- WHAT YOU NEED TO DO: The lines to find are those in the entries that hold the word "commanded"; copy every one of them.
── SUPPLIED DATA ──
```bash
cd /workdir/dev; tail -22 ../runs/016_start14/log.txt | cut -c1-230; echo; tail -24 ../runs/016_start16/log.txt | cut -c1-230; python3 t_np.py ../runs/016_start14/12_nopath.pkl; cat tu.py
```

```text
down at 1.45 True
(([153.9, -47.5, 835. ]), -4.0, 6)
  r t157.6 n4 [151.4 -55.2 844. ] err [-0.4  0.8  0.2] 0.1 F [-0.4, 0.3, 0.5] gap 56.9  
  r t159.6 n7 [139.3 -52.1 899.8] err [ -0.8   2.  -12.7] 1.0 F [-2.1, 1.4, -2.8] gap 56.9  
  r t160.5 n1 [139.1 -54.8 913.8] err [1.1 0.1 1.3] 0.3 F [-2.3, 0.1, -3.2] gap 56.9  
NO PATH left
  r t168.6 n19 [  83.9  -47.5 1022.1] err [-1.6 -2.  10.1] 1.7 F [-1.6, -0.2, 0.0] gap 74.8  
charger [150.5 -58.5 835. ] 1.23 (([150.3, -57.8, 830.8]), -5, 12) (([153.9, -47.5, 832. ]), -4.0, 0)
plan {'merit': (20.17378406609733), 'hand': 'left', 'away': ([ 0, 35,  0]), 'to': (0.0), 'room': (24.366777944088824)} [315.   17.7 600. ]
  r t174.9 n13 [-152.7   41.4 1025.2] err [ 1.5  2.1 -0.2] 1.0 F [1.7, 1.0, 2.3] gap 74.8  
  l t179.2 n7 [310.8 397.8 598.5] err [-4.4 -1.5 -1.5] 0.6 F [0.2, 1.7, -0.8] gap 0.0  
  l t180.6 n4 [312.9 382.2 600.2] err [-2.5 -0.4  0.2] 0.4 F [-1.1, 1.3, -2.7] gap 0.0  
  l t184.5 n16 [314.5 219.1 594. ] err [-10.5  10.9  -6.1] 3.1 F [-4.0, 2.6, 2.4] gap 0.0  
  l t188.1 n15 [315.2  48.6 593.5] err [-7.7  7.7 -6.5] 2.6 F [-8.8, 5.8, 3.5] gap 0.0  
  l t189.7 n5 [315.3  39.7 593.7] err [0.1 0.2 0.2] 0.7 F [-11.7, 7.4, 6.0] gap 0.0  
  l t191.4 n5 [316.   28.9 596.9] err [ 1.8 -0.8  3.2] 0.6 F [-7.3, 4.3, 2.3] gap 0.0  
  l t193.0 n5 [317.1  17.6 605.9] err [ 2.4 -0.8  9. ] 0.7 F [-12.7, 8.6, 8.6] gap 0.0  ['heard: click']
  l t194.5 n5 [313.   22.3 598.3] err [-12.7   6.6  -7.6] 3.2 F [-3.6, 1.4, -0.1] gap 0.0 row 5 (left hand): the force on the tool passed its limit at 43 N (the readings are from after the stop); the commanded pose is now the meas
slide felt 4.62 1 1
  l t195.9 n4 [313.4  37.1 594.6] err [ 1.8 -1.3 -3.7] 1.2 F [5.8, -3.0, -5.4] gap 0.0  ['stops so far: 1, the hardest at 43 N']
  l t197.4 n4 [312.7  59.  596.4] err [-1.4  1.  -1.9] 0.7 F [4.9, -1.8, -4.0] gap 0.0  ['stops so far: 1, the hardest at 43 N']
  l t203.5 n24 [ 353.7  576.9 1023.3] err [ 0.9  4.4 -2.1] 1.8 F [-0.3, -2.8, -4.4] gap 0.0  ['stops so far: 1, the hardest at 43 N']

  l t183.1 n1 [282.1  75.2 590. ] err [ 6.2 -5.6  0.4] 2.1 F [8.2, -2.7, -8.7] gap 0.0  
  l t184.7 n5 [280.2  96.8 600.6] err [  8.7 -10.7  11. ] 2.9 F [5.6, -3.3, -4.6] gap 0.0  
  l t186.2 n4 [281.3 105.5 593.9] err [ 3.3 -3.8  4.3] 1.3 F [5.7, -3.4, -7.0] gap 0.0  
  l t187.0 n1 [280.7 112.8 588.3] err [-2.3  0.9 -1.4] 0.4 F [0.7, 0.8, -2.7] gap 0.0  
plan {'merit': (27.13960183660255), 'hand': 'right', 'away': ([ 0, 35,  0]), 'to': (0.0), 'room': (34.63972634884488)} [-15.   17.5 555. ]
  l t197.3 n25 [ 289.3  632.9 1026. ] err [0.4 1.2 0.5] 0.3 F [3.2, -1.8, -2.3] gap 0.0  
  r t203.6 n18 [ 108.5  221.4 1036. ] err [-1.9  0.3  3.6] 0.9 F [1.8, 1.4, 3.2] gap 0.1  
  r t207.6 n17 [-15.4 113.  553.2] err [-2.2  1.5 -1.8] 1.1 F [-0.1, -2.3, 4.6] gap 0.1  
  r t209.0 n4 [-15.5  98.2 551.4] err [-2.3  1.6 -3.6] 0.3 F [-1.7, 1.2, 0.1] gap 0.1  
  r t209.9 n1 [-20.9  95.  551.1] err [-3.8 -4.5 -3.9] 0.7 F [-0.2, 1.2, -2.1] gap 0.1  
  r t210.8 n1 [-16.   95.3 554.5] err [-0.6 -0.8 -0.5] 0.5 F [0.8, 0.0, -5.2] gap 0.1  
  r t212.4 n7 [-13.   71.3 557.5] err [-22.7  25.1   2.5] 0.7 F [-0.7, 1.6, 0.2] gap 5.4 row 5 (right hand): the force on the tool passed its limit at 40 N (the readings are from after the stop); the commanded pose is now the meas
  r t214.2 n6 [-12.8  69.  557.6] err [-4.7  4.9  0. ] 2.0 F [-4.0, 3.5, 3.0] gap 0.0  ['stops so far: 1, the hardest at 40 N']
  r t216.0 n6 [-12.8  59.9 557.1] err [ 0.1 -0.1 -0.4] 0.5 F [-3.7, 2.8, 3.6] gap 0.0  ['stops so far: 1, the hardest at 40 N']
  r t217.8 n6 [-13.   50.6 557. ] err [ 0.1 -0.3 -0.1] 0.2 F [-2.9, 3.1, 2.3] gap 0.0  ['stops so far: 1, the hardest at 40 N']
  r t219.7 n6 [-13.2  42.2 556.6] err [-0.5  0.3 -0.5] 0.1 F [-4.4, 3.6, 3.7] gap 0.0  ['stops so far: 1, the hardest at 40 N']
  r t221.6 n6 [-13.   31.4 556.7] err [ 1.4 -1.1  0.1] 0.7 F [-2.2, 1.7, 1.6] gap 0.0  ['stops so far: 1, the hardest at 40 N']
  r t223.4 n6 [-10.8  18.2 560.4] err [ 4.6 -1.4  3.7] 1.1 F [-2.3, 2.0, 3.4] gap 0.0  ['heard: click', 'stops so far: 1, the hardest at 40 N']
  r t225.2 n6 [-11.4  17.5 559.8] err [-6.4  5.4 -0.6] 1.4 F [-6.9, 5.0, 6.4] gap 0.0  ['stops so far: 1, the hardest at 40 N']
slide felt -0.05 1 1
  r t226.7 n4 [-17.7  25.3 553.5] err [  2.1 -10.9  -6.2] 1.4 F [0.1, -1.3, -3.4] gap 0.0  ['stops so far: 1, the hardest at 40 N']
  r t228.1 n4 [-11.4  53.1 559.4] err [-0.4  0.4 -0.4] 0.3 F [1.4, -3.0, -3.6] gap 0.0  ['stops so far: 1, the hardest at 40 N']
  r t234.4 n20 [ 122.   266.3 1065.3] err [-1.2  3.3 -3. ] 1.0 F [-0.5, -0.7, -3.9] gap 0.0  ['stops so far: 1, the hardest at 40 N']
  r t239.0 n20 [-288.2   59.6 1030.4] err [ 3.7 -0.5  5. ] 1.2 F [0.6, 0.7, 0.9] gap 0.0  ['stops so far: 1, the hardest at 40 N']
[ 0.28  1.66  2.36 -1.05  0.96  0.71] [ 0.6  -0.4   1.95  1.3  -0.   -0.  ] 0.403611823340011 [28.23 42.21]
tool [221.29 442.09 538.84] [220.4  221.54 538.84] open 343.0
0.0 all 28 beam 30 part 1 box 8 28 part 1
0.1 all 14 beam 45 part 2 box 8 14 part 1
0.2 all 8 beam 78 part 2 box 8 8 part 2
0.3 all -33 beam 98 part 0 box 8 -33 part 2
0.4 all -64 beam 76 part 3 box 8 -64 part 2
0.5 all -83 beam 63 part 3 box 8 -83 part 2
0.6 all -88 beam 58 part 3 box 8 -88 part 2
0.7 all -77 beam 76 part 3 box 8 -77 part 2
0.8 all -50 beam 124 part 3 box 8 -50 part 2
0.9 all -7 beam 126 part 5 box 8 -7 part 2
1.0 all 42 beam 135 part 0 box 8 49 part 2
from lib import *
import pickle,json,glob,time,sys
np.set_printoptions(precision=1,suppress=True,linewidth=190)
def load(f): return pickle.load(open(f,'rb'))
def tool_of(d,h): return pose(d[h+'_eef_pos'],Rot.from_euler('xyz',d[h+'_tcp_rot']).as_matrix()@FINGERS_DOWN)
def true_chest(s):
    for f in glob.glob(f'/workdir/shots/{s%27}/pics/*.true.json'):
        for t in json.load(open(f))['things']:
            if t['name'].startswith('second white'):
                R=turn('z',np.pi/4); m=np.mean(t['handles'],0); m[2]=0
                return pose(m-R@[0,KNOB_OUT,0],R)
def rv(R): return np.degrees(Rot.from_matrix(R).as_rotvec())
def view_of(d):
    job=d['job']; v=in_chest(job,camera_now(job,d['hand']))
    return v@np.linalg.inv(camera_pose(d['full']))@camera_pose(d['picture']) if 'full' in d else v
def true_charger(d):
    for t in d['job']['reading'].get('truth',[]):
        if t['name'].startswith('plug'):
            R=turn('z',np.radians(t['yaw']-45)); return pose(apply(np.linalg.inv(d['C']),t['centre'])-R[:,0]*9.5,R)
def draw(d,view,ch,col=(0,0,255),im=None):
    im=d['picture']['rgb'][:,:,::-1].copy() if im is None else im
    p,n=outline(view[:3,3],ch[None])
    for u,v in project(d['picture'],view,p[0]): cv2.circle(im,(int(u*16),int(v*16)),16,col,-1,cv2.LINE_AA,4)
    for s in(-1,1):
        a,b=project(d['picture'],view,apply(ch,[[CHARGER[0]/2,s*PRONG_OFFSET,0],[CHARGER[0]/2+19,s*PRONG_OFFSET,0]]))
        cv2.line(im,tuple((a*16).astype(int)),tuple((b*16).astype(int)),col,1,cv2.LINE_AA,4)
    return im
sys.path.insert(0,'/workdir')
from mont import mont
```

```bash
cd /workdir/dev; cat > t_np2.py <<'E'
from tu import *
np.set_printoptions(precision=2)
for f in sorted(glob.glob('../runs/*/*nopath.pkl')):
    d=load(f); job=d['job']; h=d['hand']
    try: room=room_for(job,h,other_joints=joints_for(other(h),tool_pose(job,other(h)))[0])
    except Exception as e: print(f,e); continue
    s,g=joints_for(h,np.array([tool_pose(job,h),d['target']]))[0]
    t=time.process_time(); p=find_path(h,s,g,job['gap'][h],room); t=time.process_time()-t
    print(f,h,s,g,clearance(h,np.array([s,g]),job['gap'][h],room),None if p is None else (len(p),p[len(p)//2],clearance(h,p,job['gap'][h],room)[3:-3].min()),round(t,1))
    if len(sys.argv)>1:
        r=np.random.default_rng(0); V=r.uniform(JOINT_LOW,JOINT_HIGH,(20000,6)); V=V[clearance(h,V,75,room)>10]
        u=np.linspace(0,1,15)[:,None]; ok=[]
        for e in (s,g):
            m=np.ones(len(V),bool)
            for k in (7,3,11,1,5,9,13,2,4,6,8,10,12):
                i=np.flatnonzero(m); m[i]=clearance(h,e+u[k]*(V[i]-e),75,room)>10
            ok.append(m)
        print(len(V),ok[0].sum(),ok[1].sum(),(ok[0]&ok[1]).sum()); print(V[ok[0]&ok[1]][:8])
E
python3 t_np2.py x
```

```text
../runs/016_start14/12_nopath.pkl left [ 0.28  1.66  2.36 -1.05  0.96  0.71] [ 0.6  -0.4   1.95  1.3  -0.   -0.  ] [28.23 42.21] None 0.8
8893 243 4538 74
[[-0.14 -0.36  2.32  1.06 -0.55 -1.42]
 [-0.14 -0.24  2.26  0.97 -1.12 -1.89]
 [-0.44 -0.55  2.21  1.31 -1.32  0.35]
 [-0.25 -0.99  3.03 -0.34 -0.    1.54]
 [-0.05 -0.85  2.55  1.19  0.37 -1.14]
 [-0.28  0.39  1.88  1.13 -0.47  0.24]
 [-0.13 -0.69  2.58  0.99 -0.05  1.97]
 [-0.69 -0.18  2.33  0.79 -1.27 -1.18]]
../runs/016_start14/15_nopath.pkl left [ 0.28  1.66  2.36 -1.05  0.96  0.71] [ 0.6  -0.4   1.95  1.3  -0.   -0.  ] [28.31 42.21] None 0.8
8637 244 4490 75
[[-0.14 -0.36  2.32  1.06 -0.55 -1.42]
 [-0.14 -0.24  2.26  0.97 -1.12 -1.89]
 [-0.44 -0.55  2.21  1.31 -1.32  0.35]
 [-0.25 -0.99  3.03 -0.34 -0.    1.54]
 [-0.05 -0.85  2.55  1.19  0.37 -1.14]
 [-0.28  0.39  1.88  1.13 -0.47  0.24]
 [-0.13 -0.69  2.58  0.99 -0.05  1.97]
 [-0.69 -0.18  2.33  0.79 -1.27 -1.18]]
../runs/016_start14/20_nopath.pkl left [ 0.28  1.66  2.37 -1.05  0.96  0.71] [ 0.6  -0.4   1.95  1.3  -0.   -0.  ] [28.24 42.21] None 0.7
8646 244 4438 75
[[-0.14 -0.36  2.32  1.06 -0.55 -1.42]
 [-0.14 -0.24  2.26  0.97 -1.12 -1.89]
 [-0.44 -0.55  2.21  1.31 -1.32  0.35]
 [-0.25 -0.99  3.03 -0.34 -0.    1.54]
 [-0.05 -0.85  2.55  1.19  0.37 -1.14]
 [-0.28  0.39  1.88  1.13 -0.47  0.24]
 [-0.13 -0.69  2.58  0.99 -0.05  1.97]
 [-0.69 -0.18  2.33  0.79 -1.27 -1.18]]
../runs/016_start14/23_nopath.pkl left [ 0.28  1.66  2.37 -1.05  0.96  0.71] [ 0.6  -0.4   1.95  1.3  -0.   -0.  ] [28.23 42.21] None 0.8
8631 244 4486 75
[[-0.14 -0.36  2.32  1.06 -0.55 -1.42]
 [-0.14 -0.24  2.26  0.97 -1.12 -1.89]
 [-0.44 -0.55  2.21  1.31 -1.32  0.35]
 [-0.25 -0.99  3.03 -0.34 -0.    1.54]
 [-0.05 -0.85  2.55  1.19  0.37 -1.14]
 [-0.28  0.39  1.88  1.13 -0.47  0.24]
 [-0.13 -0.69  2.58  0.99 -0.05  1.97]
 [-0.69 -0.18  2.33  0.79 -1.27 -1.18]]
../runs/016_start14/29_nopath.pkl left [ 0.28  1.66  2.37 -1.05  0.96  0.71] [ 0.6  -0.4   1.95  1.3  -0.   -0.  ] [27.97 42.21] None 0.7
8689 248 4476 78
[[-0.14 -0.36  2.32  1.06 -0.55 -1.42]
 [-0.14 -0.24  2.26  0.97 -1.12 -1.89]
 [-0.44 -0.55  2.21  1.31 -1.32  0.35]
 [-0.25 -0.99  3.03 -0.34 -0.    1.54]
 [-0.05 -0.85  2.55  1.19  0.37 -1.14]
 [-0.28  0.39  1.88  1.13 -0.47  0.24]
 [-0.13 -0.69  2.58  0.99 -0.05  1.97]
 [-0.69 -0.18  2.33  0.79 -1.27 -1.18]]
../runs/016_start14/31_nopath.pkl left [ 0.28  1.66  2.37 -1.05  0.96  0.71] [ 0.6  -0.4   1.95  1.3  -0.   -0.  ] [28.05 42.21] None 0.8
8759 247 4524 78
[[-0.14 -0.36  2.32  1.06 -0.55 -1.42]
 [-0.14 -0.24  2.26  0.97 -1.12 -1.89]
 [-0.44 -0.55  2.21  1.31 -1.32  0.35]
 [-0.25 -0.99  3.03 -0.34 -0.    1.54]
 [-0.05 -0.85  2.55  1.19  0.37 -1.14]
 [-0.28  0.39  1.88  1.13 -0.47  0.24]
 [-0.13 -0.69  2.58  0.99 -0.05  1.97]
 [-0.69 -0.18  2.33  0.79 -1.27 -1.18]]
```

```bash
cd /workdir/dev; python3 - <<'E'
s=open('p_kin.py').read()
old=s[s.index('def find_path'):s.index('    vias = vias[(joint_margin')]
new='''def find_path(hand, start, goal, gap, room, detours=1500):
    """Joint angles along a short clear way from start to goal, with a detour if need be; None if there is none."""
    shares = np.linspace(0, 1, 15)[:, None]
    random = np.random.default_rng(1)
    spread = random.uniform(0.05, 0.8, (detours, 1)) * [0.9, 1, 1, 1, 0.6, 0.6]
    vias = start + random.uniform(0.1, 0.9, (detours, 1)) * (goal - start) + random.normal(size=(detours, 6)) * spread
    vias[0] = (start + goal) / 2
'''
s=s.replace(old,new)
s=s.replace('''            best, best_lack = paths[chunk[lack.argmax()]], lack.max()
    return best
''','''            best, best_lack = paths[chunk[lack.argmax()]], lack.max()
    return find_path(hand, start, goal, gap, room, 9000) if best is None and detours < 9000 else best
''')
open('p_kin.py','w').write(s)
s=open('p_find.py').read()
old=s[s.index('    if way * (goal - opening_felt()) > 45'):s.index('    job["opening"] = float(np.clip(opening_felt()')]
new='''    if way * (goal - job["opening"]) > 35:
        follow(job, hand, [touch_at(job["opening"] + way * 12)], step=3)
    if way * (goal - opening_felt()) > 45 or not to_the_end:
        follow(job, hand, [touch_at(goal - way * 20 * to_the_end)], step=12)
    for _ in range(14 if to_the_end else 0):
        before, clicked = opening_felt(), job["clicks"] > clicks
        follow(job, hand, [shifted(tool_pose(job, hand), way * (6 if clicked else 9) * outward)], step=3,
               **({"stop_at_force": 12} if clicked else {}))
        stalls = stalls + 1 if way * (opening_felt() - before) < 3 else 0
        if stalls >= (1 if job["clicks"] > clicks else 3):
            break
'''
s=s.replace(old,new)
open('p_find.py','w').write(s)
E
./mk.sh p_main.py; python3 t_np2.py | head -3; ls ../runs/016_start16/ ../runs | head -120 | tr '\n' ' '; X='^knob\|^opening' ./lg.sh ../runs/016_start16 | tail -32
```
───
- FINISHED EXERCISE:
  l t194.5 n5 [313.   22.3 598.3] err [-12.7   6.6  -7.6] 3.2 F [-3.6, 1.4, -0.1] gap 0.0 row 5 (left hand): the force on the tool passed its limit at 43 N (the readings are from after the stop); the commanded pose is now the meas
  r t212.4 n7 [-13.   71.3 557.5] err [-22.7  25.1   2.5] 0.7 F [-0.7, 1.6, 0.2] gap 5.4 row 5 (right hand): the force on the tool passed its limit at 40 N (the readings are from after the stop); the commanded pose is now the meas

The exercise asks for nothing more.